Probably, but there are a lot of cases on here that make no sense.
IMO..This grandmother didn't just wake up one day and decide to make this big plot up. I'm sure she is grieving very hard. Maybe grief clouds her "thoughts" on what could have really happened and if Morgan did/ or didn't commit suicide. I don't know.
I agree with you for the most part. Clearly, the mom did not suddenly make this up. There were calls to the police and discussions with neighbors, friends, etc., for months before Morgan died. They felt they were being stalked for months and reacted to that on a daily basis.
But really, virtually every case on websleuths makes sense to me and has a logical explanation. Yes, there may be a couple of things here and there in a case that don't totally fit, (like the double prints in the Jason Young case) but nothing so big as this. When something as big as whether or not a murder actually took place at all is what doesn't fit, it may be time to reevaluate what you're looking at.

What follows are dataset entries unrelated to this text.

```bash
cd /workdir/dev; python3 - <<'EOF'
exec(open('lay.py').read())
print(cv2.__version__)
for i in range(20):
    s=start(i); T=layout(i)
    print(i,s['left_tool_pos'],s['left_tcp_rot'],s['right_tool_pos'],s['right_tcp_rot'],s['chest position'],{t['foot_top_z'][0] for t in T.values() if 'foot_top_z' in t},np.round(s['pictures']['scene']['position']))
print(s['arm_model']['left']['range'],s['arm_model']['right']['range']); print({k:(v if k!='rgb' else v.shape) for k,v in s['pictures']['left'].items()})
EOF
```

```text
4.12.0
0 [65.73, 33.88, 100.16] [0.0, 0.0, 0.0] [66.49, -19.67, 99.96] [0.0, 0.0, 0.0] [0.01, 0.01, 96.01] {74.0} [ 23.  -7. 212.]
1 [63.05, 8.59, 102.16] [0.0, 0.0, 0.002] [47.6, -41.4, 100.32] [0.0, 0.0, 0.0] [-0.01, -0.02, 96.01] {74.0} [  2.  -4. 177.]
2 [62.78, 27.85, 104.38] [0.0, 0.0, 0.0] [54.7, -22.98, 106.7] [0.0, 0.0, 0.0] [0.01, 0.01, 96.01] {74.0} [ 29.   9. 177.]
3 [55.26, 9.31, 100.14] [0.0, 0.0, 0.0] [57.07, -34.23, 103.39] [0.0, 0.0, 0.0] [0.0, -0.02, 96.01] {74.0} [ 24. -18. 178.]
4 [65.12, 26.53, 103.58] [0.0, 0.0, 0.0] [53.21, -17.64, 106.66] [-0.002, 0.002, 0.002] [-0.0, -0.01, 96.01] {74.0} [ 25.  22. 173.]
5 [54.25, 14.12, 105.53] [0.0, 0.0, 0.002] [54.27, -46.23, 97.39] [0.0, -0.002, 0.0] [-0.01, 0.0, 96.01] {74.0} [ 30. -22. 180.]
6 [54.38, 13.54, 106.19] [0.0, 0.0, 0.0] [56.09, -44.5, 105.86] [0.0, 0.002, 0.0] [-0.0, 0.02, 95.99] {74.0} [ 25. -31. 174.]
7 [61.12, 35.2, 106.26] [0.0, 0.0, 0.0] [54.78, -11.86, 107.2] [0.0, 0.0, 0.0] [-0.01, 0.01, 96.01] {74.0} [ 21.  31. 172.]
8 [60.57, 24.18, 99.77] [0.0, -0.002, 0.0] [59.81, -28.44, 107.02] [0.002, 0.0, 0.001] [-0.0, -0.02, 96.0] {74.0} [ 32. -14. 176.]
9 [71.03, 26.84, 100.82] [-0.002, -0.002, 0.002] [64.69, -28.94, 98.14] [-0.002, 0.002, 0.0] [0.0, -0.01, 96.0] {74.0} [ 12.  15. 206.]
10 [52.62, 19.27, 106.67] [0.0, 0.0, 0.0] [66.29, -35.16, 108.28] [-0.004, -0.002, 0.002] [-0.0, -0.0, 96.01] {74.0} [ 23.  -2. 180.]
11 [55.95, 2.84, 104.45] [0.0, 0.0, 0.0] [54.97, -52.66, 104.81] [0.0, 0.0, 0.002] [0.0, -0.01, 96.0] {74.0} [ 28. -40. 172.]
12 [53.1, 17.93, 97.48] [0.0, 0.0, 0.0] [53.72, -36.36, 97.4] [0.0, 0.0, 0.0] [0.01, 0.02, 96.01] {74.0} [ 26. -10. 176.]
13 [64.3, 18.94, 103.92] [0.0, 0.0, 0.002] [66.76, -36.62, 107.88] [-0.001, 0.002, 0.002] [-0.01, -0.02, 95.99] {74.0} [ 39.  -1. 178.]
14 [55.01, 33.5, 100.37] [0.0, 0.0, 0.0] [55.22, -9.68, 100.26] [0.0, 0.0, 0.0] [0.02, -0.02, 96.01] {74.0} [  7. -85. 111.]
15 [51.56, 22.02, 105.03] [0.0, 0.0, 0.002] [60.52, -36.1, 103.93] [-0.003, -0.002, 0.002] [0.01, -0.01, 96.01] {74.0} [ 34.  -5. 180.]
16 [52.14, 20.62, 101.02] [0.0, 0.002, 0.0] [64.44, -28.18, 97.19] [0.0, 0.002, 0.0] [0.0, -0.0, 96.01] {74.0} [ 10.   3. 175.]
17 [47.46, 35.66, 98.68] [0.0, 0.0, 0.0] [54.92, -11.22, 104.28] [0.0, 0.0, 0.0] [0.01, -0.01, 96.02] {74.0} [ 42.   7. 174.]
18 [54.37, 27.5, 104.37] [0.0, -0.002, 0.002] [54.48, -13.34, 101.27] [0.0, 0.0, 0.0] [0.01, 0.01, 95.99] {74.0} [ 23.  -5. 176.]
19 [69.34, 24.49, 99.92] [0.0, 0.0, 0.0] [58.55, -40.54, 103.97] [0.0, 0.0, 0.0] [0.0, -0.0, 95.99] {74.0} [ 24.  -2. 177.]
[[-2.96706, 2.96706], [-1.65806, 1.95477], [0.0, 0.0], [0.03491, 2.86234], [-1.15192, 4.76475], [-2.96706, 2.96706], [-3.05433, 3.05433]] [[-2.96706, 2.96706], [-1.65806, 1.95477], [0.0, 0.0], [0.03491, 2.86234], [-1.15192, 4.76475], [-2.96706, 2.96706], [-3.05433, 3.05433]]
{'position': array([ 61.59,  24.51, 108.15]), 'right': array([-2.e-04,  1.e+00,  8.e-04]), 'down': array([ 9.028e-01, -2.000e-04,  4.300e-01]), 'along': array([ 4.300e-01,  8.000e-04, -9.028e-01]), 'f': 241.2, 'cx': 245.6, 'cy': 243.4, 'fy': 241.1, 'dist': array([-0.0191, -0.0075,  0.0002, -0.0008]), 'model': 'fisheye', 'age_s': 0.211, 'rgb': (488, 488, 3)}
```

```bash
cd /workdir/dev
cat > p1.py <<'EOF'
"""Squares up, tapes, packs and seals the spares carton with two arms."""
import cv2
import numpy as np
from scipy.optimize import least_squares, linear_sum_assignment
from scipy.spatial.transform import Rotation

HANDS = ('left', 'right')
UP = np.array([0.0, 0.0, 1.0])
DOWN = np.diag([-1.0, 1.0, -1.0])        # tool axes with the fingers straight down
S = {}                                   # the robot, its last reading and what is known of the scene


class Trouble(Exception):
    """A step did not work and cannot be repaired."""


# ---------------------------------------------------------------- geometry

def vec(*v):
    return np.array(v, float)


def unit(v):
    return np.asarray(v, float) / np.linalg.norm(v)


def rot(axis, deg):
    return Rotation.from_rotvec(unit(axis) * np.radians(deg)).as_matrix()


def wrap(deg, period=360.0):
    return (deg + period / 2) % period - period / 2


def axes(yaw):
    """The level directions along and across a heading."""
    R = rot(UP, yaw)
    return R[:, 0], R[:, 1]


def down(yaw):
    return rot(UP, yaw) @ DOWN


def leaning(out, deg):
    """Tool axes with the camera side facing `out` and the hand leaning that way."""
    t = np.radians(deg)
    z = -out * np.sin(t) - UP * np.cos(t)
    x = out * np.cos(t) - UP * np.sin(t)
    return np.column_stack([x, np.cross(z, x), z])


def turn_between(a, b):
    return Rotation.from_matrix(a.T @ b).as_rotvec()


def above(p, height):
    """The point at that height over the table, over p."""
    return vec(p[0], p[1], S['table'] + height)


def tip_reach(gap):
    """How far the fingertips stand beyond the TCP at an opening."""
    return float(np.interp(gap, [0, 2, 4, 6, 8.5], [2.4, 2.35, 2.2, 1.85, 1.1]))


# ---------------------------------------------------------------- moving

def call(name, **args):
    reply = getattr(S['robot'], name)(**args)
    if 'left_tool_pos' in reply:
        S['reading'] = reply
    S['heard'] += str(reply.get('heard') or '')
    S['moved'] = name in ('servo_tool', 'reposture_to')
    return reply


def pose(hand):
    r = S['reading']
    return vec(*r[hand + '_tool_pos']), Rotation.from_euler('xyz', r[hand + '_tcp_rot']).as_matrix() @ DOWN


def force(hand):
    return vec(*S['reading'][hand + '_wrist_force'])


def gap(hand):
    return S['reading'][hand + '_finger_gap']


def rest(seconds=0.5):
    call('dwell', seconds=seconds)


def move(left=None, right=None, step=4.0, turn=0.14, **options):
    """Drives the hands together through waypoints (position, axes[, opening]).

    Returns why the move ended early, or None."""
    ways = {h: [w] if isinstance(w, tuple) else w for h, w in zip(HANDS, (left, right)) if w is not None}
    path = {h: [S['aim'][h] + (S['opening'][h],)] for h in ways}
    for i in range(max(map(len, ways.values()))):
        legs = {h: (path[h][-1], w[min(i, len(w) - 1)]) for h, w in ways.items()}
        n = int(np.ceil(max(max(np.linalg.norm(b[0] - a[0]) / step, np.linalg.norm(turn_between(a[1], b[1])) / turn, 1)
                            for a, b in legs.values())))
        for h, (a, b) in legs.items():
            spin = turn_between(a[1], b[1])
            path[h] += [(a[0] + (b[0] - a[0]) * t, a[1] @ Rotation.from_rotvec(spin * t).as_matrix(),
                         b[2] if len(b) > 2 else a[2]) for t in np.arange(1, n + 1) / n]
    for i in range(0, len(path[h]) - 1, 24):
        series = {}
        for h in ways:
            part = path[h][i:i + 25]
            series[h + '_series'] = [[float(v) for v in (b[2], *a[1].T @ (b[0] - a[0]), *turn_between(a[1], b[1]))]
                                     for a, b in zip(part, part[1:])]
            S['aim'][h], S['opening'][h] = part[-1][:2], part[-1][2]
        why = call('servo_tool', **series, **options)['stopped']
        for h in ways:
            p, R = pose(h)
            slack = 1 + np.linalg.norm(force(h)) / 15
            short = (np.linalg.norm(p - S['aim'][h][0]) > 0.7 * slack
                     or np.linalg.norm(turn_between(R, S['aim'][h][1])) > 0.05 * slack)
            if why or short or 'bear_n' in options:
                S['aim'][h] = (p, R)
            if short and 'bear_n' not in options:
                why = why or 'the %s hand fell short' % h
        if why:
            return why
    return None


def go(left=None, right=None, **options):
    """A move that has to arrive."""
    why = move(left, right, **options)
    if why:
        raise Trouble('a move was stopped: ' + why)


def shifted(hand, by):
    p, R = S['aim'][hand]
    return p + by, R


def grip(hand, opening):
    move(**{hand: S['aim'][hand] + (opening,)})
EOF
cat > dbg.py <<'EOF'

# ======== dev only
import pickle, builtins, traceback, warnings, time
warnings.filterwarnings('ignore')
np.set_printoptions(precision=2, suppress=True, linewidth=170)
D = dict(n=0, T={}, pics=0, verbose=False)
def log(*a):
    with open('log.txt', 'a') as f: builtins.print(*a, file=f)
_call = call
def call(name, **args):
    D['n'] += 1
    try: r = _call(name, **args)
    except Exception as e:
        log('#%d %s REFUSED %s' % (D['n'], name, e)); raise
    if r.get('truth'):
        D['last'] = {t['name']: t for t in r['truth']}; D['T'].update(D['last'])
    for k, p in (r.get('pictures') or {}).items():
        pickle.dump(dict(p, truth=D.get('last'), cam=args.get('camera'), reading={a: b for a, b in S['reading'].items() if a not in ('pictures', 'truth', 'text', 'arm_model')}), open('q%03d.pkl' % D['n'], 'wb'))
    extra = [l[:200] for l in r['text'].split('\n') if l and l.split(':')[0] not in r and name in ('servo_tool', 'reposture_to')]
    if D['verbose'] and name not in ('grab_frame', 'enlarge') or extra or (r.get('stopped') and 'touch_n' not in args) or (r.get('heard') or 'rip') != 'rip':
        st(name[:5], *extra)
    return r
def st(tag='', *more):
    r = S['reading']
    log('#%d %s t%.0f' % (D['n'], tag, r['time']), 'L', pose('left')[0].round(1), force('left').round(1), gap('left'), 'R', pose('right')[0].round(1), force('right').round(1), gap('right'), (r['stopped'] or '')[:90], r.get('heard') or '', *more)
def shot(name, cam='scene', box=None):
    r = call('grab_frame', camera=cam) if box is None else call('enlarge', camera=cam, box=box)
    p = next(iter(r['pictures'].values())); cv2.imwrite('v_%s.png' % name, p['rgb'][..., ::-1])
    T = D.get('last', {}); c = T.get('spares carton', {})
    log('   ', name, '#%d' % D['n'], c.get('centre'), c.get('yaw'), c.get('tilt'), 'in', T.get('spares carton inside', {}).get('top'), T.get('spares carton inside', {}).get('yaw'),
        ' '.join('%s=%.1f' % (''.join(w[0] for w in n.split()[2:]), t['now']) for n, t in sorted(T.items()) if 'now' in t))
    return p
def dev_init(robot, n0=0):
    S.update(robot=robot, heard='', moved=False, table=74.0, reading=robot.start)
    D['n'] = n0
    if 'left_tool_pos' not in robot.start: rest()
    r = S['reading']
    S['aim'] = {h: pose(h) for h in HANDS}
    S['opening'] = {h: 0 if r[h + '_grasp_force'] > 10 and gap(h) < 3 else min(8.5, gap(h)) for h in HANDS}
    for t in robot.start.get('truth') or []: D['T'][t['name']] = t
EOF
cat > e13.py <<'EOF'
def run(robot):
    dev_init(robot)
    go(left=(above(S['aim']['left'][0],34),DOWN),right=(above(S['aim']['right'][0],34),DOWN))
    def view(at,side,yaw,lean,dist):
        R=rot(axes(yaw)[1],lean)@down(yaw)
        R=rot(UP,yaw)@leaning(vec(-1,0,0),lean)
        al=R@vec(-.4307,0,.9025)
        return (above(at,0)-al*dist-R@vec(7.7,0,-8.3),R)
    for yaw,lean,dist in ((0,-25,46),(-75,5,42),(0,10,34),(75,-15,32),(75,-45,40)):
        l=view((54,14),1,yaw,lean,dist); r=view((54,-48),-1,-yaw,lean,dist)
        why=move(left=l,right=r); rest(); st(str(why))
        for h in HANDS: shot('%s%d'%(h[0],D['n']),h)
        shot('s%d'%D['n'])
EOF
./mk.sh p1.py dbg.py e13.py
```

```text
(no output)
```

Like I said before, I'm going to stay open, especially as we have not heard yet everything Morgan's mom has to say.
But for now, a murder scenario in which a frighteningly persistent and cunning stalker manages to break into the house of people who have been prepared for such a break in and guarding against it, and then murders his victim by forcing her to drink something, or he injects something in her, all the while as she calmly lays there and allows him to do it, no sign of any struggle or forced entry of any kind, and/or he somehow manages to track her and pre-drug her in the night before breaking into a heavily guarded house to finish the job in a perfectly timed masterpiece of murder that displays not one iota of a connection to the types of murders stalkers commit (i.e., no sexual assault, no violence, no signs of rage), defies any kind of reasonable logic, fits zero profiles for this kind of case and seems implausible.
(The death occurred at night, BTW. On the website about Morgan's death, they state she came home and went to bed early, that a doe went by her room at 3:45 a.m. to say goodbye and that her parents found her lifeless body that morning).
I love a good story just like the next person. But when it comes to crime and the actual deaths of actual people who existed, I count on verifiable facts and logic.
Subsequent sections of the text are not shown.